Saturday, November 3, 2012

Insurance Bad Faith Defined

Insurance Bad Faith Defined by Wikipedia:

"An insurance company has many duties to its policyholders. The kinds of applicable duties vary depending upon whether the claim is considered to be "first party" or "third party." A common first party context is when an insurance company writes insurance on property that becomes damaged, such as a house or an automobile. In that case, the company is required to investigate the damage, determine whether the damage is covered, and pay the proper value for the damaged property. Bad faith in first party contexts often involves the insurance carrier's improper investigation and valuation of the damaged property (or its refusal to even acknowledge the claim at all). "

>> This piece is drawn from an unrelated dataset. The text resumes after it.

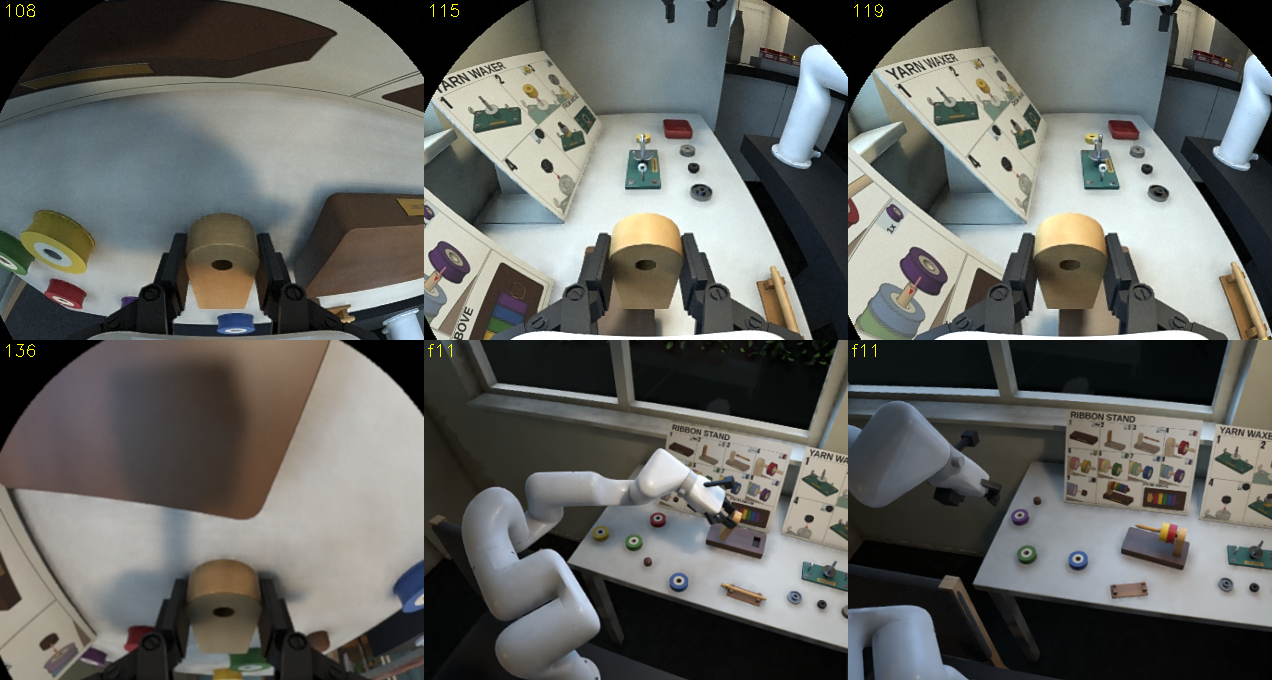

So here is what I feel that Fidelity National Title Insurance Company did to fulfill it's responsibility:


  1. Investigate the damage.  FNTIC hired an appraiser from Boise Idaho to do an appraisal of the loss of the ingress/egress easement in Napa County California.  His first appraisal was a "cost to cure" appraisal where he valued a prescriptive easement which the property already benefited from to Cavedale Road in Sonoma County for the lost easement to Mt. Veeder Road in Napa County.  The same appraiser from Boise Idaho presented an almost identical second appraisal which determined the loss of the almost mile long residential easement did not affect the value of the subject property.  So the resulting loss was valued at $0.
  2. Determine whether the damage is covered.  It was determined to be covered by the second Claims Counsel in Chicago.
  3. Pay the proper value for the damaged property.  The first appraisal determined the amount to secure, survey and record the easement to Cavedale Road in Sonoma County was $13,500.  The second appraisal determined that the diminution in value was $0.
Did Fidelity National Title Insurance Company properly investigate the loss of the easement by hiring an appraiser from Boise Idaho?  Was determining a "cost to cure" with an easement to another road in another County correct?  or should it have been determining a "cost to cure" of the actual lost easement?  And was an attempt made to obtain that easement from the current owners?  Were those owners asked what they would sell the easement for?  How did they determine that the loss of an almost mile long easement through residential and vineyard property leaving only an entrance through a commercial/manufacturing property caused no ($0) diminution in value?

For years I begged Fidelity National Title Insurance Company to talk to me and work with me on settling this claim before I was forced to hire an attorney.